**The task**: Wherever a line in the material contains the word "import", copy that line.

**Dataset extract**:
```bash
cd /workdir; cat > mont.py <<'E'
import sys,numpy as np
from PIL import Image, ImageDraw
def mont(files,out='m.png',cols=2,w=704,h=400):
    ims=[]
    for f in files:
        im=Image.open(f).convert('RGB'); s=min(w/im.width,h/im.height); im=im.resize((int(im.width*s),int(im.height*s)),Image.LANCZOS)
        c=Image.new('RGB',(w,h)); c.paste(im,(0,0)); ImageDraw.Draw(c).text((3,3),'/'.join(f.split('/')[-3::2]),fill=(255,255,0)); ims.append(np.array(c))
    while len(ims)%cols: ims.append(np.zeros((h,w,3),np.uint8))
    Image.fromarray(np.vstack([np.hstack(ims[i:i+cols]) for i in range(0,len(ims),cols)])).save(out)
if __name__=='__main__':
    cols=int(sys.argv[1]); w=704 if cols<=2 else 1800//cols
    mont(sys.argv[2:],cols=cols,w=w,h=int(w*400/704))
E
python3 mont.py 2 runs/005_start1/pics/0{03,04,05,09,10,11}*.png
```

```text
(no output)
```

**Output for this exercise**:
import sys,numpy as np
from PIL import Image, ImageDraw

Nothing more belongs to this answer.